Advertising is an art, not a science. If you create advertising to pass a research test (as almost all establishment agencies do), the "science" of advertising runs the show. Most of my ad campaigns would have flunked commercial pre-testing because edgy, sometimes mind-blowing concepts get ripped apart in group-grope "focus groups." I once used research (conceived and conducted by my agency) to create a gigantic marketing success for Quaker’s Aunt Jemima pancake brand.
Inexplicably, Quaker refused to market an Aunt Jemima syrup, a no-brainer if I ever poured one. Their management was adamant every time I brought it up. But I plunged ahead with a research questionnaire devised on Aunt Jemima pancake mix, including one question at the end of the survey asking consumers to name the syrup brand they used most recently--and I included the nonexistent Aunt Jemima syrup among a list of 10 brands. Eighty-nine out of 100 pancake eaters claimed they had purchased Aunt Jemima syrup that year!
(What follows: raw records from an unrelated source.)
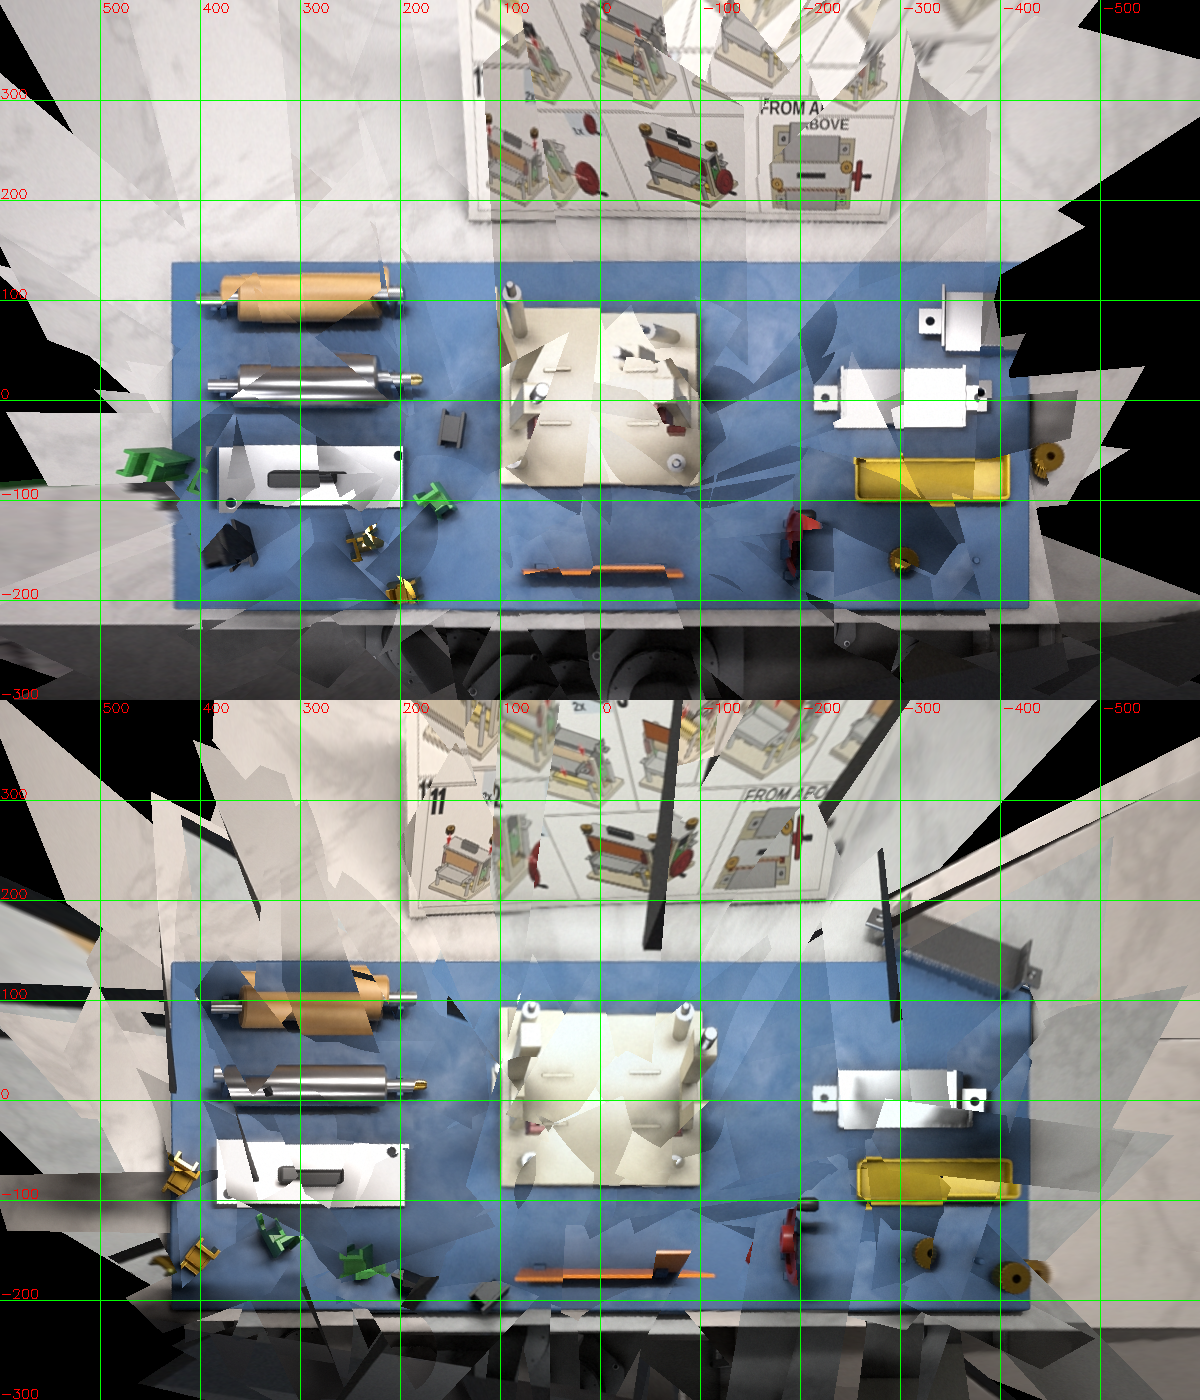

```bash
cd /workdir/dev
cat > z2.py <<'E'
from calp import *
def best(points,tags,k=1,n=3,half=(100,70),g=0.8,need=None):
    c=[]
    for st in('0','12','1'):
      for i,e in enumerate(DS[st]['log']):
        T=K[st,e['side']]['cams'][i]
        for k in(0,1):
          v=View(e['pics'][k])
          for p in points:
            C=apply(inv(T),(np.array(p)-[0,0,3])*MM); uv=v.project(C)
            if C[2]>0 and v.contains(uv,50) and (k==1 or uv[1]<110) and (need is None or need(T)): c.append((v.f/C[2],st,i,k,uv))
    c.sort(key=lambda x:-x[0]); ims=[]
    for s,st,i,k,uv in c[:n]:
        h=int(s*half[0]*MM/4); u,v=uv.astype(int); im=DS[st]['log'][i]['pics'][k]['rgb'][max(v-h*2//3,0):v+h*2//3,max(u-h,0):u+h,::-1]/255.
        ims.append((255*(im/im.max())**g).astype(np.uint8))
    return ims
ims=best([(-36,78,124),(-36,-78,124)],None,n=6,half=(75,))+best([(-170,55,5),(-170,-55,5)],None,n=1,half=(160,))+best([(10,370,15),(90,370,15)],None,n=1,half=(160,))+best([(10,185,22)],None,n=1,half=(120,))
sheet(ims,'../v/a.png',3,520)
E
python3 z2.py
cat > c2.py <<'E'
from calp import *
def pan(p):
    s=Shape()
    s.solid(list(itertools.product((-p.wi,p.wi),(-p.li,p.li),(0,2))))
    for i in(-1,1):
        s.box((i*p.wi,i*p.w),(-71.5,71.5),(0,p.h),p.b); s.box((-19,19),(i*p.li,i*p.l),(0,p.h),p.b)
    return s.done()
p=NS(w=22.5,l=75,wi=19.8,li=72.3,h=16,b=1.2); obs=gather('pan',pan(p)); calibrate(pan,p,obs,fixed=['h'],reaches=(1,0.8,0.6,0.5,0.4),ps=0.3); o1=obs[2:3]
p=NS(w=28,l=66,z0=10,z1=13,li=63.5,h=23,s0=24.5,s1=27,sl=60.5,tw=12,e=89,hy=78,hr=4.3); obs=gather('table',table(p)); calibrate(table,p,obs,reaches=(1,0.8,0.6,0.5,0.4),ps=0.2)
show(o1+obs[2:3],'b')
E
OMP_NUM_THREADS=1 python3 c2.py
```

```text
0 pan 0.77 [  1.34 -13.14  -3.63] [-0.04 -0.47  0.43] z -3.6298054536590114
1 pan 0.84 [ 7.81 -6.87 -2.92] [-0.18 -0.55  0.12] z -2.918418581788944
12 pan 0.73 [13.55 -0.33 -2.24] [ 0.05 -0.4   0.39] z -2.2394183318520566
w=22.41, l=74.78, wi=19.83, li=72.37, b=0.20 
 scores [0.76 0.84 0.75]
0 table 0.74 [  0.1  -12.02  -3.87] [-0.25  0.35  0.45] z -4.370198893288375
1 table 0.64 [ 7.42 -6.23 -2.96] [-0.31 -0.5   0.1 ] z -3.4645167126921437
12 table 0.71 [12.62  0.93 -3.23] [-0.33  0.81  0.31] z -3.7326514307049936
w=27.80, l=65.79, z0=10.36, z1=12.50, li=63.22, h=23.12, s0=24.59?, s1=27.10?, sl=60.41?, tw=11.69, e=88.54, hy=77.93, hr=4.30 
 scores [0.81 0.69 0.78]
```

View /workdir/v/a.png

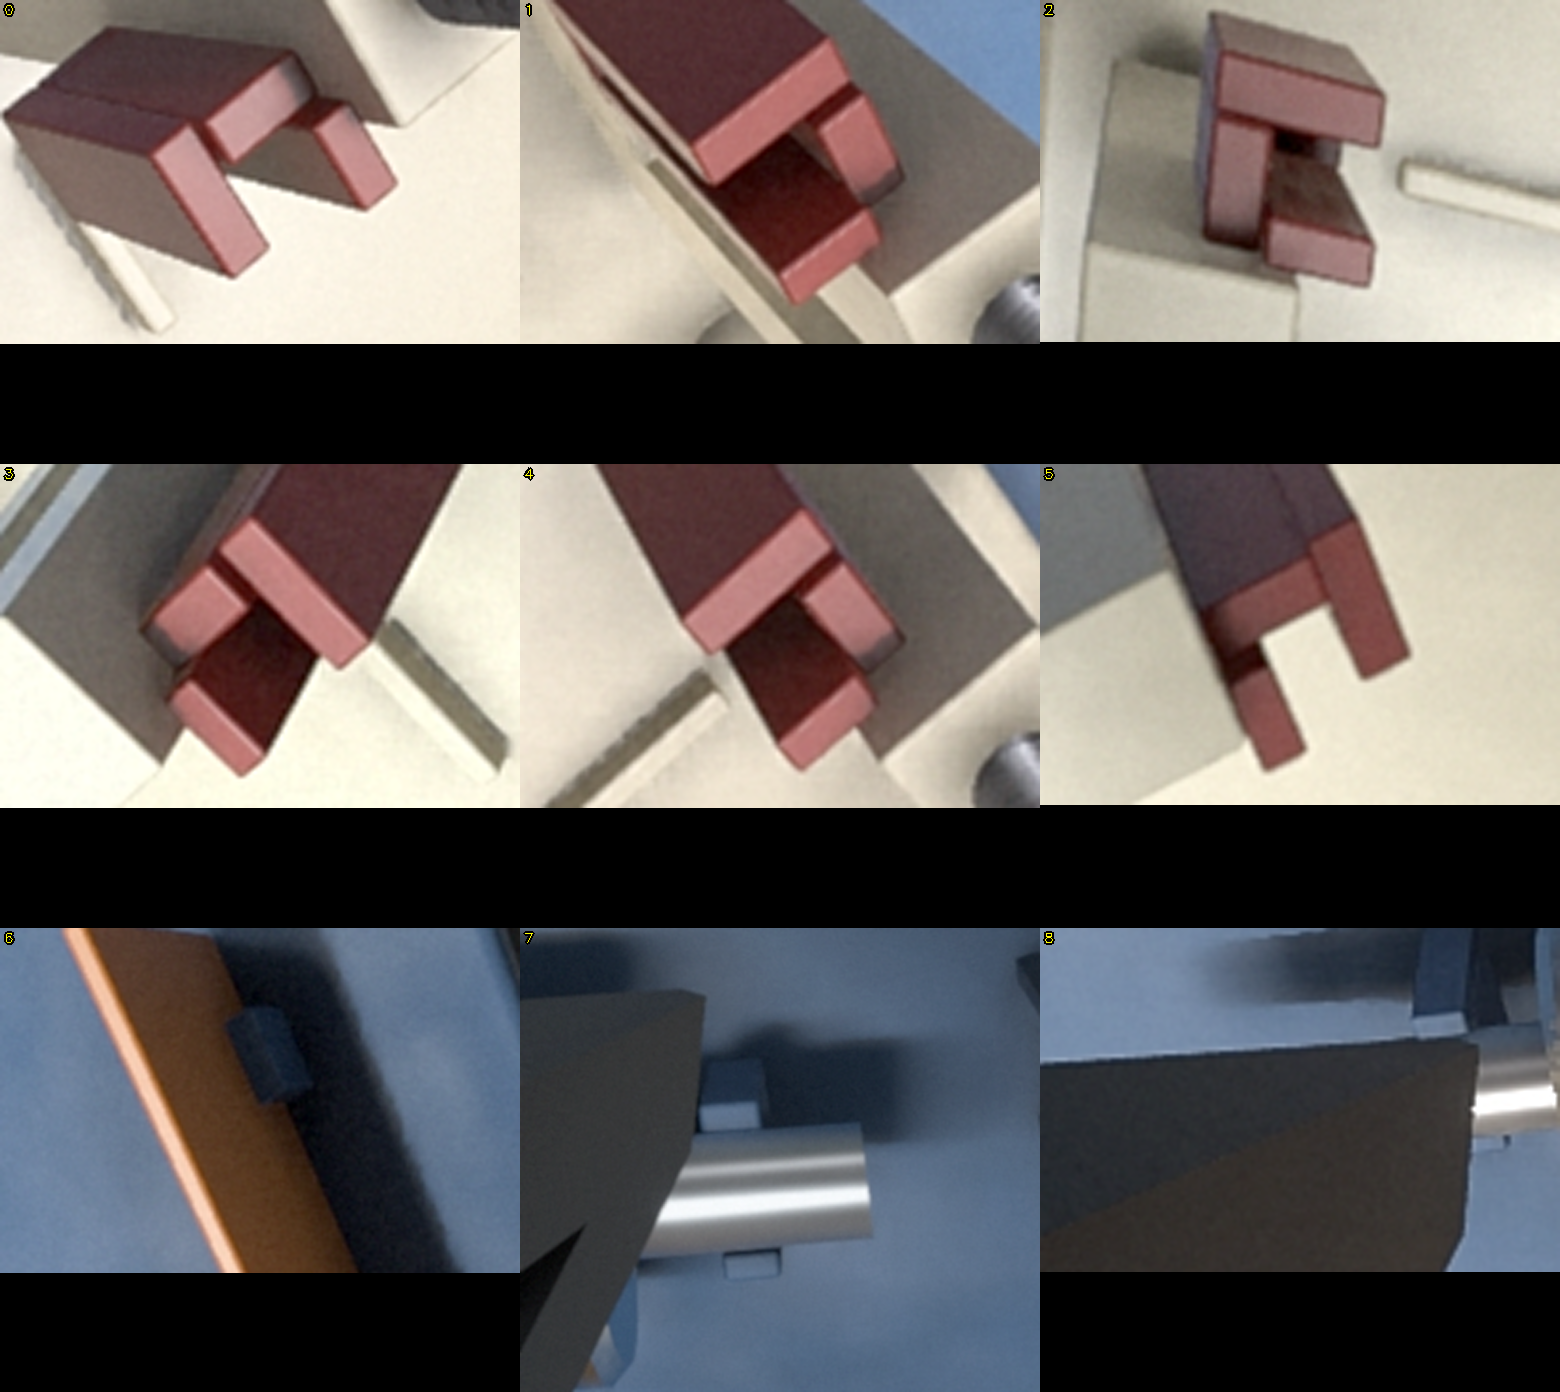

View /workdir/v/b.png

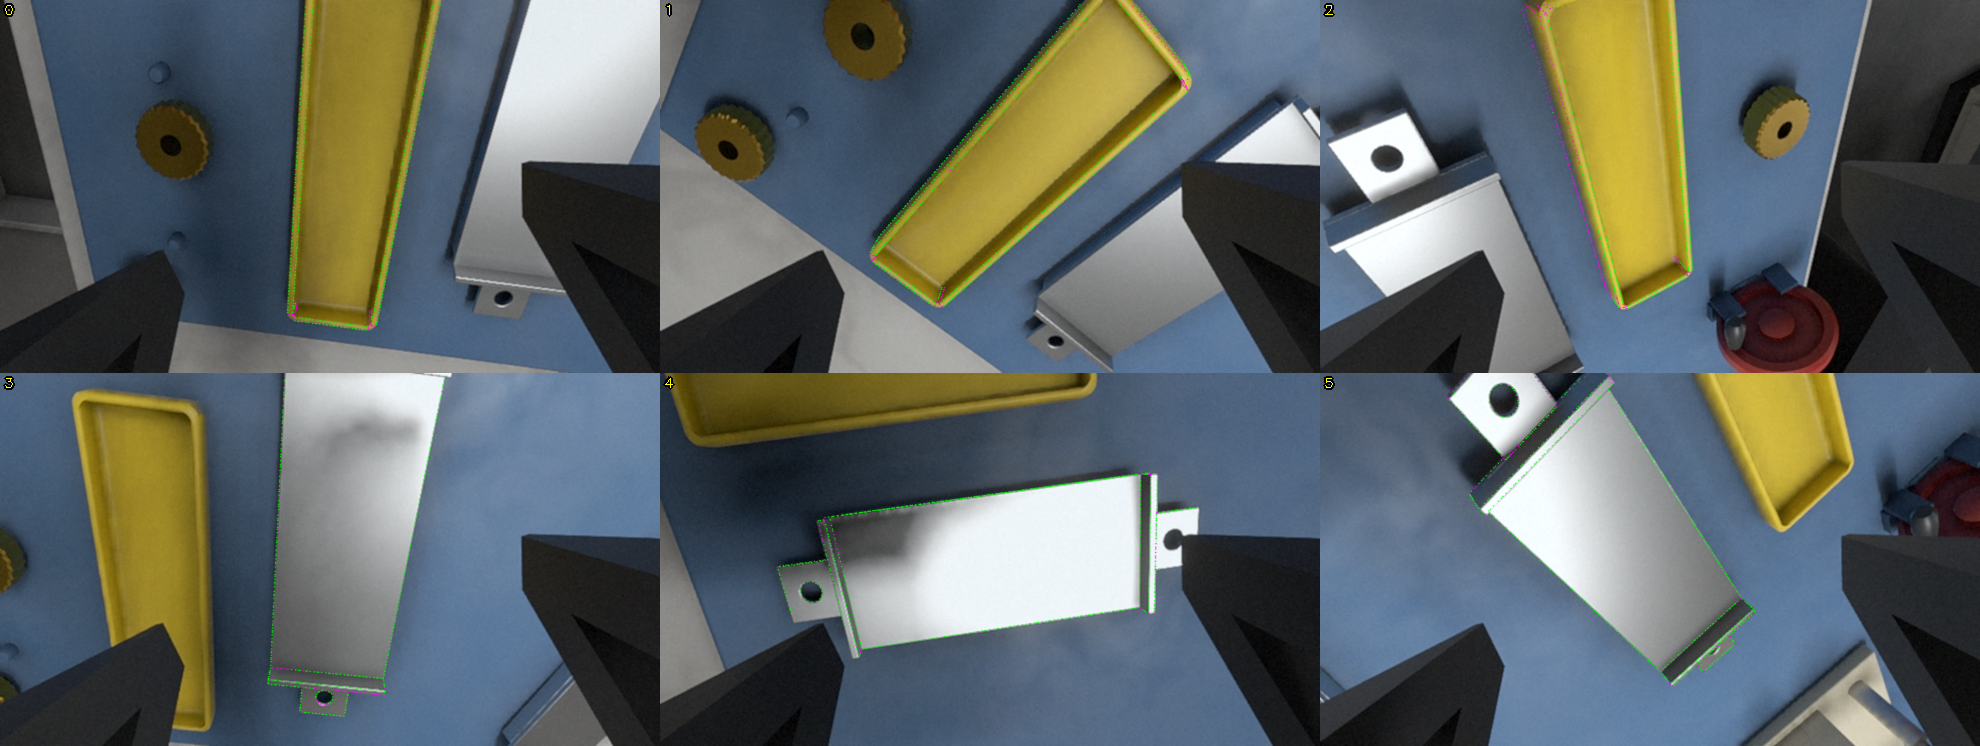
The honchos at Quaker were stunned and convinced by my results--and they finally plunged into the syrup business. Within a year, the new Aunt Jemima syrup became the best-selling syrup in America.
If you can’t convince a client to produce a no-brainer win, manipulate them any way you can to win them over.

10. CREATING ADVERTISING THAT IS ICON RATHER THAN CON DEPENDS ON THE DEEP BELIEF THAT YOUR MESSAGE IS MORE THAN THE PURCHASE OF A PRODUCT OR SERVICE.

In 1961, Dr. Benjamin Spock asked me to do a New York subway poster. Nuclear testing in the atmosphere by the U.S. and the Soviet Union was threatening the continuation of life on our planet, without one bomb being dropped in the Cold War conflict. Dr. Spock, one of the bravest leaders of the Committee for a Sane Nuclear Policy (SANE), alerted the public with warnings by Nobel scientists that the fallout from radioactive materials would result in a growing number of birth defects and deaths. The poster combined the image of a pregnant woman with a hard-hitting, absolutely factual headline. The press called me a commie sympathizer. Today, nearly half a century after the Nuclear Test Ban Treaty of 1963, it seems incomprehensible that a poster about the malignant peril of nuclear fallout could ever have sparked such outrage. But my poster made an iconic statement that opened the eyes of many in those scary days.
If you don’t believe that advertising can be icon rather than con, you’ll never understand the potential of great creativity.